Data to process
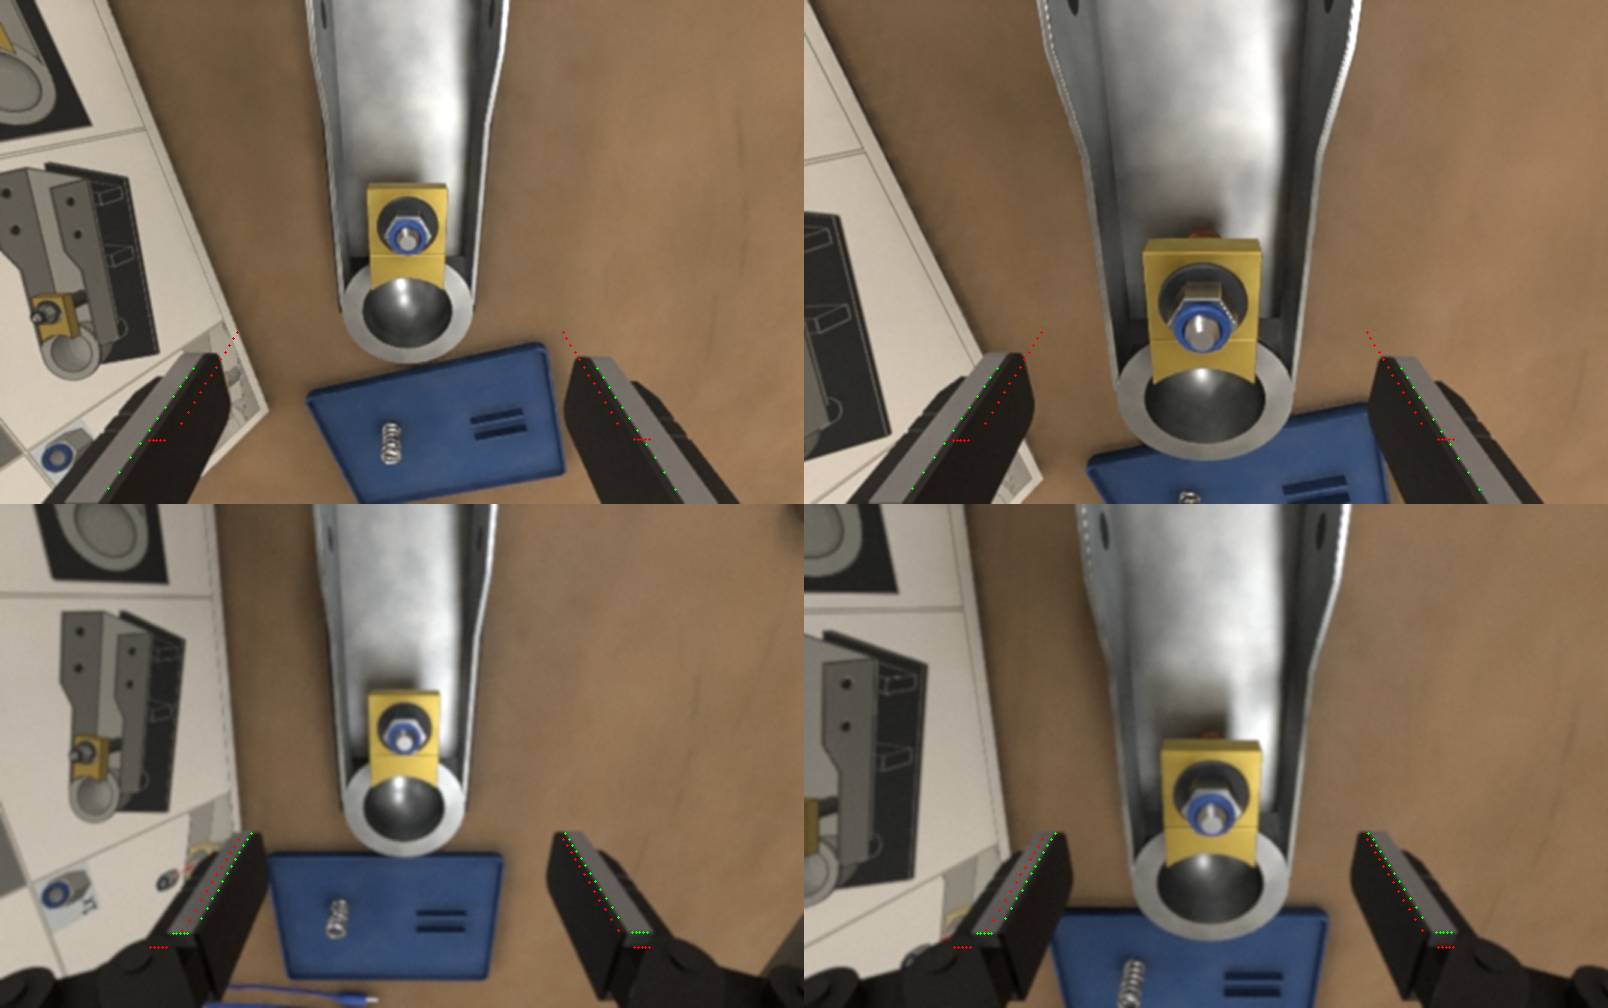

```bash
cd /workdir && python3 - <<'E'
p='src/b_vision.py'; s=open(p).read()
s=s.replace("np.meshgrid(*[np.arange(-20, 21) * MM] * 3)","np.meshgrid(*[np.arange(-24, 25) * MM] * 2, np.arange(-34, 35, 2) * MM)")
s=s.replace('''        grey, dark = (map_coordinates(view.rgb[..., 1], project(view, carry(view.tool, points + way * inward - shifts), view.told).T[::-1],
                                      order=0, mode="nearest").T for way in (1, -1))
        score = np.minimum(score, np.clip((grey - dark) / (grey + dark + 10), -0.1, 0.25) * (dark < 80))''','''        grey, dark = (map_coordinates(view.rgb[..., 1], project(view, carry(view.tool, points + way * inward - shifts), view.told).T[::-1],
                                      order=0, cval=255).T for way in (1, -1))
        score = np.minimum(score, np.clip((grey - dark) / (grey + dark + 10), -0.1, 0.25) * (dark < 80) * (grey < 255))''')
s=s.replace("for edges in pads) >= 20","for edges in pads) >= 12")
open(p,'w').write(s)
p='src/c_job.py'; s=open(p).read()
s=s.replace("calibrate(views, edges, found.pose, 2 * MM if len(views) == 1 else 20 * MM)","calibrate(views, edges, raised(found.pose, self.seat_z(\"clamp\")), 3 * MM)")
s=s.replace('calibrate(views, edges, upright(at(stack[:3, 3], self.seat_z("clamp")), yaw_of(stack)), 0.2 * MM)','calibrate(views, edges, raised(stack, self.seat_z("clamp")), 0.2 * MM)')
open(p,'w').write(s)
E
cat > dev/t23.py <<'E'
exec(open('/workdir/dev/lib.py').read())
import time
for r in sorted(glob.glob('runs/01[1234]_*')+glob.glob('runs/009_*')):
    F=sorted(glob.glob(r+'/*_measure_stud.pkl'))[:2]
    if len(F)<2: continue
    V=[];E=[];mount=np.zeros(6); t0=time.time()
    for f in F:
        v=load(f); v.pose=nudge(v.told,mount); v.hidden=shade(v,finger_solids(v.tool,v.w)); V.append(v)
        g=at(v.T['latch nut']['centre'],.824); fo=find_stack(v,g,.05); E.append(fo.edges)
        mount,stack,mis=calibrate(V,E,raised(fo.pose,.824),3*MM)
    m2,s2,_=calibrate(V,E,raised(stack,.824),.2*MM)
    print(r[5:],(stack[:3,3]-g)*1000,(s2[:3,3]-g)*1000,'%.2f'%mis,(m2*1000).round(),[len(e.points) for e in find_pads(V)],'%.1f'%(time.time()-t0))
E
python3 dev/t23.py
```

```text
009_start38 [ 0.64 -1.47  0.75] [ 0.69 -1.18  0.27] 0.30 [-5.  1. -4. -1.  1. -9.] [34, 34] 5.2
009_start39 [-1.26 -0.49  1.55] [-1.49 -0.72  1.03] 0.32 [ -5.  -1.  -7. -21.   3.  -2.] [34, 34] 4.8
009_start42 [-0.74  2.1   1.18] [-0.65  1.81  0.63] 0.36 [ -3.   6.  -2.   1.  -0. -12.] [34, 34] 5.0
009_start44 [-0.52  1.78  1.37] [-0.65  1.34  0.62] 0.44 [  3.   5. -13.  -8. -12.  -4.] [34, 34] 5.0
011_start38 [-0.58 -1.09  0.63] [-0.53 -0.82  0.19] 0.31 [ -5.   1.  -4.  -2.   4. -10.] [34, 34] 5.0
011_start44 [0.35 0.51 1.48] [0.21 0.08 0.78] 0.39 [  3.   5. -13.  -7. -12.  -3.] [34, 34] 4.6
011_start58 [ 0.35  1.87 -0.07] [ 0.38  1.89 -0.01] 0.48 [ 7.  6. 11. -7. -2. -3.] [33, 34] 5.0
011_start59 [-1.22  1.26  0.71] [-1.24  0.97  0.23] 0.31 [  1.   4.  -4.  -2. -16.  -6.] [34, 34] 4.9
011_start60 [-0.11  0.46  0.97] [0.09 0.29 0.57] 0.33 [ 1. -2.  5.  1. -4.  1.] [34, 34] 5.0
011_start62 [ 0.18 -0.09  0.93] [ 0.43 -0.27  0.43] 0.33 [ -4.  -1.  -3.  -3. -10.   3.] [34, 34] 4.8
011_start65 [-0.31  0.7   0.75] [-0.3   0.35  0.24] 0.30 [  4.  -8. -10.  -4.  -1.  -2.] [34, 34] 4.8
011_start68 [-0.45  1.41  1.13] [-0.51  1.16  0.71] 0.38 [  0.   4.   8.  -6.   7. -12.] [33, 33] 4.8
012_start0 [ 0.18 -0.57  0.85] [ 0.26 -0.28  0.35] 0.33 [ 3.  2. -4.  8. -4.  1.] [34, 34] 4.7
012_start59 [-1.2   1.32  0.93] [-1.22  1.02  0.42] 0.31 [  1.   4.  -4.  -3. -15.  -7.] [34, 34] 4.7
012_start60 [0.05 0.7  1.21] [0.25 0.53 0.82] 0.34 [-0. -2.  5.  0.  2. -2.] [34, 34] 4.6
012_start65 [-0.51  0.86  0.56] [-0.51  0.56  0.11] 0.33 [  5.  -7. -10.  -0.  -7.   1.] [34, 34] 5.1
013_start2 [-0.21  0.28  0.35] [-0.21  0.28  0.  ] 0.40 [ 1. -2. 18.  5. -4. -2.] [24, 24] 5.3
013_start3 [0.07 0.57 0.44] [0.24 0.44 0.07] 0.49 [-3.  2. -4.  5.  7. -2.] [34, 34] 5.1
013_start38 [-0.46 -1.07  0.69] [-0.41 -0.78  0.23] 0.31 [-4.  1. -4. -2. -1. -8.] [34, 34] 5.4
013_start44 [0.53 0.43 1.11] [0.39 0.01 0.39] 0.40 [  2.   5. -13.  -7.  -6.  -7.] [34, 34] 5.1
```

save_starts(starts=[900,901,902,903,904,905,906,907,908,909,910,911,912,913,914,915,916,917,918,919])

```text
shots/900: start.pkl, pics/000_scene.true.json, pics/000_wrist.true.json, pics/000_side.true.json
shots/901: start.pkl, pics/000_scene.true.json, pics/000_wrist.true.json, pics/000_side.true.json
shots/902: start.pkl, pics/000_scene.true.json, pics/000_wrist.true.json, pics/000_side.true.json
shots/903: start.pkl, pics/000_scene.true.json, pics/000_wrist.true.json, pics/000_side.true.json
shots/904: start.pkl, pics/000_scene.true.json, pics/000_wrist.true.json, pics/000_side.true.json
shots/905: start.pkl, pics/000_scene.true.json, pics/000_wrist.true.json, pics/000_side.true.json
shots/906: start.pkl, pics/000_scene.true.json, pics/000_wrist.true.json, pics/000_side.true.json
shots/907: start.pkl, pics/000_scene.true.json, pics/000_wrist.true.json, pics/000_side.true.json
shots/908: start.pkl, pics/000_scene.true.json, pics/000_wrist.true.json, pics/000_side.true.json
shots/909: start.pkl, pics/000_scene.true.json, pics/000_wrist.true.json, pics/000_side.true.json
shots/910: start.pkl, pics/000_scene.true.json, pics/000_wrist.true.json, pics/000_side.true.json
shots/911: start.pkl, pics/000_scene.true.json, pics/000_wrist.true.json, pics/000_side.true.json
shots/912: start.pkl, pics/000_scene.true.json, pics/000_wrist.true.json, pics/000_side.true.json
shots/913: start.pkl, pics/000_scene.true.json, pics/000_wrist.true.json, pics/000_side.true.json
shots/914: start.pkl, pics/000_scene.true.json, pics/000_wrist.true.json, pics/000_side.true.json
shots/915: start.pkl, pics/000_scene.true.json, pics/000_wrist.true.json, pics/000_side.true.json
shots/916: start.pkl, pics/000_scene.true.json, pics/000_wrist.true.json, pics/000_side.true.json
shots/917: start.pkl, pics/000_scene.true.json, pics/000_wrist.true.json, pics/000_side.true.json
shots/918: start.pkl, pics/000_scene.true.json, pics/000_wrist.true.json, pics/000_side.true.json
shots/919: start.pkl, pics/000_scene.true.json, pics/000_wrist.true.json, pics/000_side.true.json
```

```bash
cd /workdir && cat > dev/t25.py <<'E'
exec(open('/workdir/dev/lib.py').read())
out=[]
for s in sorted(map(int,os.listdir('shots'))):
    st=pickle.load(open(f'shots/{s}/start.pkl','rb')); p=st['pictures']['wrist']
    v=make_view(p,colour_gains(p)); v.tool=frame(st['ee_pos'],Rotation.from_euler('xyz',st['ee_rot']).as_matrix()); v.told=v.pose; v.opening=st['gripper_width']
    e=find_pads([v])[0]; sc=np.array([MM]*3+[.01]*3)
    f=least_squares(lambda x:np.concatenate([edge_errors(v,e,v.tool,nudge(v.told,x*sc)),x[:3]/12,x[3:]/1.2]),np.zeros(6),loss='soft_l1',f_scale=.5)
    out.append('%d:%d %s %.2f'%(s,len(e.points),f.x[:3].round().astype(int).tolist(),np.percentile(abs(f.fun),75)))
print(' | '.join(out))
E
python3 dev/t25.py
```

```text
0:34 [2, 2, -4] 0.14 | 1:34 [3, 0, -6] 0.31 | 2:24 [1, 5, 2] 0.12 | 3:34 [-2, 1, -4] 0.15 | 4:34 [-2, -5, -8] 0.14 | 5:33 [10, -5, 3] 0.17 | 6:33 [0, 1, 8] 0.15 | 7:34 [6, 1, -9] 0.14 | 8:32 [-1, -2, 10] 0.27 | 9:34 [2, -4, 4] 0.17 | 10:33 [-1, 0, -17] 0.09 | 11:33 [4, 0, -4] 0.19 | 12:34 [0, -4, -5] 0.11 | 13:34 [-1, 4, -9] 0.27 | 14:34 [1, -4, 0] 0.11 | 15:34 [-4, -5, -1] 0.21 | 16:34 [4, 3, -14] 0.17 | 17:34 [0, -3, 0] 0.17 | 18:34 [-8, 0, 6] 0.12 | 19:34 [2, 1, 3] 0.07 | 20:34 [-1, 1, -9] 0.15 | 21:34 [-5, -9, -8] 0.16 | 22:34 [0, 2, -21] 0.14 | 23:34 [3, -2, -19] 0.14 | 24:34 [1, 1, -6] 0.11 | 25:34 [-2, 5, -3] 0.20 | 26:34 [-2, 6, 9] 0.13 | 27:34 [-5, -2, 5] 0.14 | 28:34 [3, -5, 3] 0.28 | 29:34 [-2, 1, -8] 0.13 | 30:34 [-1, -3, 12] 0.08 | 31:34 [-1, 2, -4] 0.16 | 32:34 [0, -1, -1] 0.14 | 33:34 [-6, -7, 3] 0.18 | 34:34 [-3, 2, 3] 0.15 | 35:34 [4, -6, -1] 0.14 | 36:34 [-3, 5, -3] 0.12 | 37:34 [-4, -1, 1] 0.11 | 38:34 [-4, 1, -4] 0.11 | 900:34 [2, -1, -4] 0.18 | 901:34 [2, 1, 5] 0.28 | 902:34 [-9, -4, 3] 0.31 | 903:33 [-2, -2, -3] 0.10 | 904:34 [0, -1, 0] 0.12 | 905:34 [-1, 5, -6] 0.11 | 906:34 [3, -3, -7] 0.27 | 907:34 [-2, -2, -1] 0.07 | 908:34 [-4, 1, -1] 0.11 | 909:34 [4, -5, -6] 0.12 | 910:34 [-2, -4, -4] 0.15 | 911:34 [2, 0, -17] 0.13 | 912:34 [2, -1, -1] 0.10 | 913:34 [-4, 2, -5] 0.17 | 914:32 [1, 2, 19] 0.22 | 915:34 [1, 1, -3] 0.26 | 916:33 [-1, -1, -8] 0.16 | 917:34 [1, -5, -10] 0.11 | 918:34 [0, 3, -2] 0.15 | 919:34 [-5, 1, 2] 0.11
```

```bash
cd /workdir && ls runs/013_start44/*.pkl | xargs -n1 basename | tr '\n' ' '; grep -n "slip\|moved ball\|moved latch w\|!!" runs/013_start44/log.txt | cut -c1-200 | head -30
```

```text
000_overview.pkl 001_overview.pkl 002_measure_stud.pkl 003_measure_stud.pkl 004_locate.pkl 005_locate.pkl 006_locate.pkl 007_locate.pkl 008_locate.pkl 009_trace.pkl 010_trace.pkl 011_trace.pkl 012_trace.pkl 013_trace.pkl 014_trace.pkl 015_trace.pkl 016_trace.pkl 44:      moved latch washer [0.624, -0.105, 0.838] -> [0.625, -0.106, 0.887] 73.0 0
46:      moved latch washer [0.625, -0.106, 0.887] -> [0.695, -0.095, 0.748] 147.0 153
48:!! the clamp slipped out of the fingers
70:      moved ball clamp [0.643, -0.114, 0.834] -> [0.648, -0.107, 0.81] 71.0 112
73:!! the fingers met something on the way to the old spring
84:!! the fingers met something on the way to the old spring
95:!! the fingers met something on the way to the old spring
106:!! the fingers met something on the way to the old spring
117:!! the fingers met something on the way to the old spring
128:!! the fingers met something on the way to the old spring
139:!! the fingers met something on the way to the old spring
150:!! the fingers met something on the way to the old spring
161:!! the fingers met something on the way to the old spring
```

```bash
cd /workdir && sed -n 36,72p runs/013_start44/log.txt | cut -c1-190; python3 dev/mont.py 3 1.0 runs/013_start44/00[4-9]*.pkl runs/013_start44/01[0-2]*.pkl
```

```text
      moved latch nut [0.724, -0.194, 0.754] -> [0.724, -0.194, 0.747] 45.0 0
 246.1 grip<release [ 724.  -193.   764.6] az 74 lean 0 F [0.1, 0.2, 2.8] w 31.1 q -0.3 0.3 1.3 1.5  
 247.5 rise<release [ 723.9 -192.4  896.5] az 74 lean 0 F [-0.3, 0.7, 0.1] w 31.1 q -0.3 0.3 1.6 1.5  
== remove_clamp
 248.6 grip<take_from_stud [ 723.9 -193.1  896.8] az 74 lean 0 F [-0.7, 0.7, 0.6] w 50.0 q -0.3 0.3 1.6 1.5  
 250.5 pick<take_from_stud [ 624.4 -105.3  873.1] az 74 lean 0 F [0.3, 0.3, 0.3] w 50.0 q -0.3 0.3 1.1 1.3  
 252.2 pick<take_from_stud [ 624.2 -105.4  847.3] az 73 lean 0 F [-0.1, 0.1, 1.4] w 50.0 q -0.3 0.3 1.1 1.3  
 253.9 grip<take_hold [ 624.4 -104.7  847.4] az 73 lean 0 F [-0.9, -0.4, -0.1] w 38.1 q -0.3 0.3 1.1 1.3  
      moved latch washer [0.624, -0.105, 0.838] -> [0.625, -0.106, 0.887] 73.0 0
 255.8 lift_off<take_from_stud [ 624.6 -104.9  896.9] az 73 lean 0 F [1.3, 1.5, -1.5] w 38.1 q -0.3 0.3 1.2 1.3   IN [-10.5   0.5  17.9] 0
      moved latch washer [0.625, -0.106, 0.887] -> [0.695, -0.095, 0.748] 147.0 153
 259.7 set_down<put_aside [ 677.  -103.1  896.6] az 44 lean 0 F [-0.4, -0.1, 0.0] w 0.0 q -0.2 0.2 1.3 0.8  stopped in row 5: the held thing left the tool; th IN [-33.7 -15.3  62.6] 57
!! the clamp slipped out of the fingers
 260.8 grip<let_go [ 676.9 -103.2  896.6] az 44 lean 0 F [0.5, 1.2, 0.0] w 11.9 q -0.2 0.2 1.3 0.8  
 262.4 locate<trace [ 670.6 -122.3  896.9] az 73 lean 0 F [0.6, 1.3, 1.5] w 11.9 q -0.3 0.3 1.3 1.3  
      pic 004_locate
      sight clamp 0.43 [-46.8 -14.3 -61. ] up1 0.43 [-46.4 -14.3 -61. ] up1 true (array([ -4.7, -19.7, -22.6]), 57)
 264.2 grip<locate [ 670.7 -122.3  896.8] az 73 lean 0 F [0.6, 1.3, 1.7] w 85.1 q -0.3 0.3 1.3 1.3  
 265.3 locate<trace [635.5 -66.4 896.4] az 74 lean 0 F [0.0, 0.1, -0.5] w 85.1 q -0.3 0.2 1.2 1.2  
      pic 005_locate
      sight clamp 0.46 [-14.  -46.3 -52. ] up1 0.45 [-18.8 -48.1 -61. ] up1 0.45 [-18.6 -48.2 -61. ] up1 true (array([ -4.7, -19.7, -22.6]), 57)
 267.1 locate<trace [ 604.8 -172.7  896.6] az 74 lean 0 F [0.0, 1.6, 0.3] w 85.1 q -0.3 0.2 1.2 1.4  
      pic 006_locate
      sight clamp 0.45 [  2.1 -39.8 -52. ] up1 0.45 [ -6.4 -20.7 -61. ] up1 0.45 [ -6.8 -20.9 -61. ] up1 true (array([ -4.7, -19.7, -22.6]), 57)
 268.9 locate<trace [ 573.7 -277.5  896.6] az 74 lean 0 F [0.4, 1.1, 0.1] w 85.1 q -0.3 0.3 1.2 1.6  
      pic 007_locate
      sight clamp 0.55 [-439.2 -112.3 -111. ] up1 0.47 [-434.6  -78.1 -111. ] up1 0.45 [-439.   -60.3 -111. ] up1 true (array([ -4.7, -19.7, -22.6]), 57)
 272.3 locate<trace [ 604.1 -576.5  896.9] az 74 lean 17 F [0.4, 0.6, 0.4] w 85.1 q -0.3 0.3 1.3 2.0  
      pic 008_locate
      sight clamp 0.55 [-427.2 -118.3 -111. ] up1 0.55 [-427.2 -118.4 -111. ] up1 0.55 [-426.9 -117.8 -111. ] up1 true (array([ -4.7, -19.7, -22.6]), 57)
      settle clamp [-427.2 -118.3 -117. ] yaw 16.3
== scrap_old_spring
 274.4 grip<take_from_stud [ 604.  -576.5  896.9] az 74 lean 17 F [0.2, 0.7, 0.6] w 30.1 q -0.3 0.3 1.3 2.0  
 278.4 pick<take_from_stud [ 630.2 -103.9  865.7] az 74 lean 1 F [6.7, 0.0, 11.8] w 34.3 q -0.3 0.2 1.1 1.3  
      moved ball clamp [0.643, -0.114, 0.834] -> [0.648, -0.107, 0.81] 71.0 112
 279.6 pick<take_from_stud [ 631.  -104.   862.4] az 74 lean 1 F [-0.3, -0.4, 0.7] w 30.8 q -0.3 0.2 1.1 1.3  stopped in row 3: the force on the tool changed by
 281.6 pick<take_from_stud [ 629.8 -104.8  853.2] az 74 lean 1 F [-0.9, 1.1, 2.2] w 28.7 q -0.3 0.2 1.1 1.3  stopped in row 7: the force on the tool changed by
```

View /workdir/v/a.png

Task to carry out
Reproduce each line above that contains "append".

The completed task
        v=load(f); v.pose=nudge(v.told,mount); v.hidden=shade(v,finger_solids(v.tool,v.w)); V.append(v)
        g=at(v.T['latch nut']['centre'],.824); fo=find_stack(v,g,.05); E.append(fo.edges)
    out.append('%d:%d %s %.2f'%(s,len(e.points),f.x[:3].round().astype(int).tolist(),np.percentile(abs(f.fun),75)))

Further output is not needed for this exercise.